Assessing cellulose dissolution efficiency in solvent systems based on a robust experimental quantification protocol and enthalpy data

Abstract

Abstract Dissolution of microcrystalline cellulose (MCC) in pure ionic liquids (ILs) and IL/dimethyl sulfoxide (DMSO) mixtures (mole fraction χDMSO = 0.2–0.9) was quantified using a specially constructed mechanical stirring system that allows reproducible agitation speed; temperature control, and minimum solution-air contact. The electrolytes employed were: 1-(n-butyl)-3-methylimidazolium acetate (C4MeIm AcO), 1-(methoxyethyl)-3-methylimidazolium acetate (C3OMeIm AcO), 1,8-diazabicyclo[5.4.0]undec-7-enium acetate (DBU AcO), tetramethylguanidinium acetate (TMG AcO), and tetra(n-butyl)ammonium fluoride hydrate (TBAF·xH2O). The effects on MCC dissolution of IL/DMSO composition, and temperature (50, 70°C) were studied. C4MeIm AcO and C4MeIm AcO/DMSO were more efficient solvents than their C3OMeIm AcO counterparts, due to “deactivation” of the ether oxygen of C3OMeIm AcO. MCC dissolution by C4MeIm AcO/DMSO was compared with DBU AcO/DMSO, TMG AcO/DMSO at χDMSO = 0.6, and TBAF·xH2O/DMSO at χDMSO = 0.95. The relative efficiency was (solutions in DMSO): C4MeIm AcO > C3OMeIm AcO > DBU AcO > TMG AcO > TBAF·xH2O. The efficiency of C4MeIm AcO relative to C3OMeIm AcO is due to higher solution basicity.
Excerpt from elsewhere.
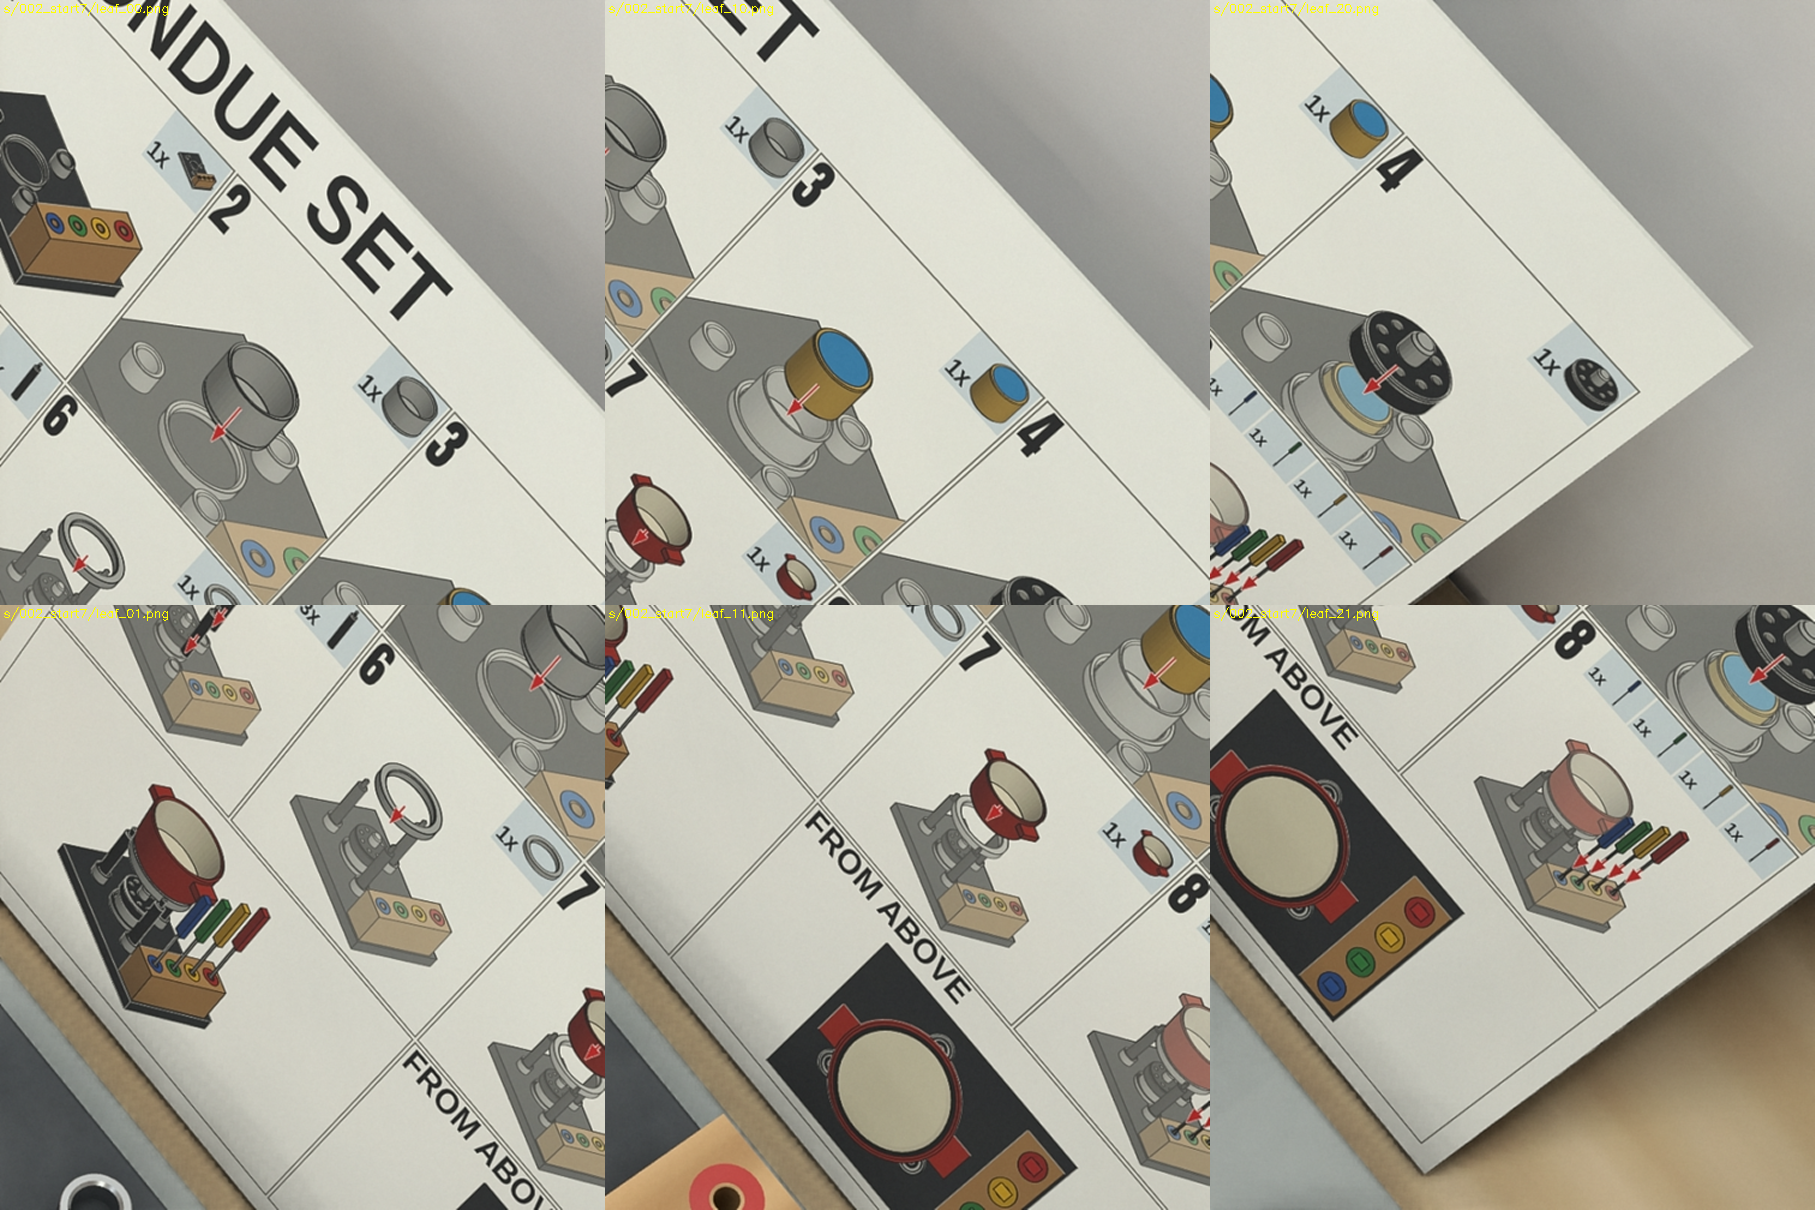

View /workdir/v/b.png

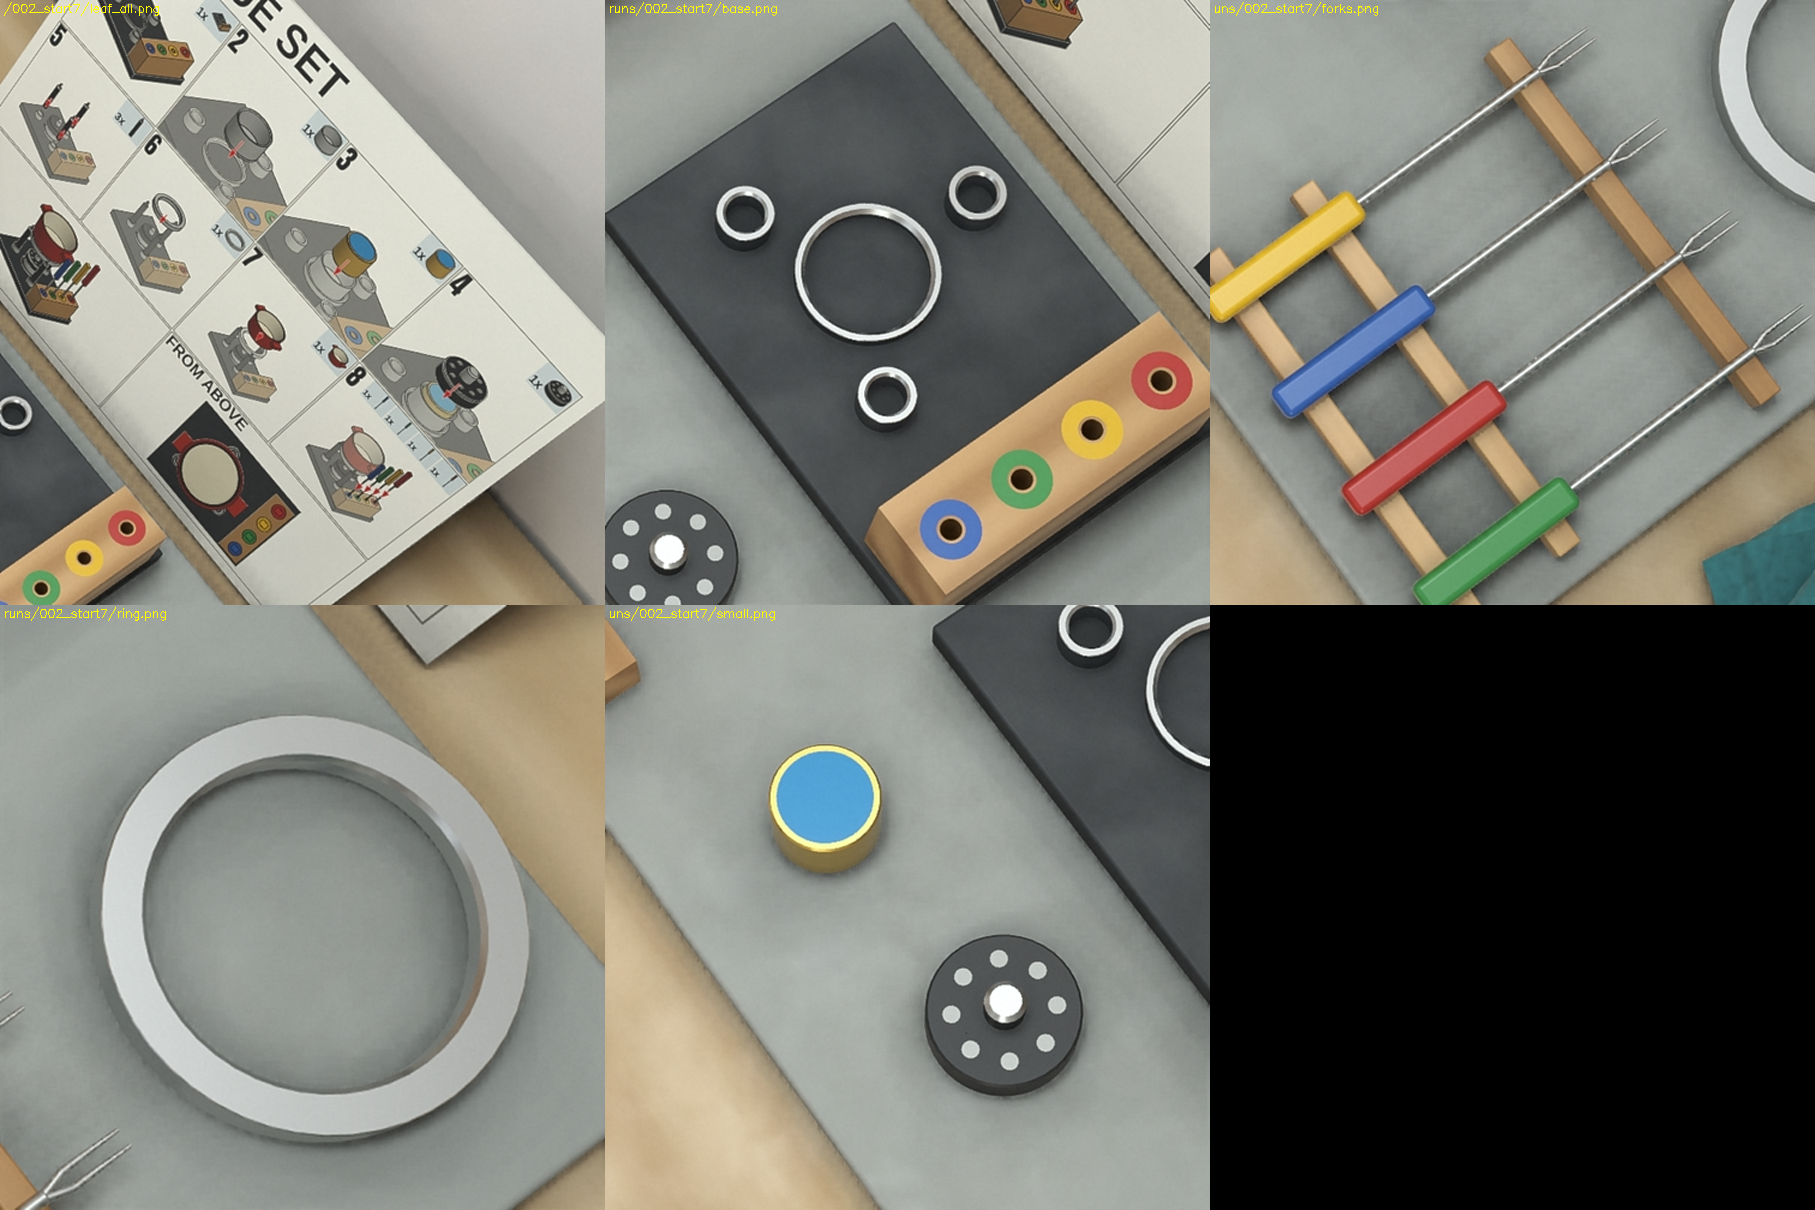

Isothermal titration calorimetry was used to study cellobiose-solvent interactions. Except for TBAF·xH2O/DMSO, these interactions are exothermic; the relative solvent efficiency increases with increasing dissolution |enthalpy|. Using the mole fraction concentration scale to report cellulose dissolution avoids possible ambiguities.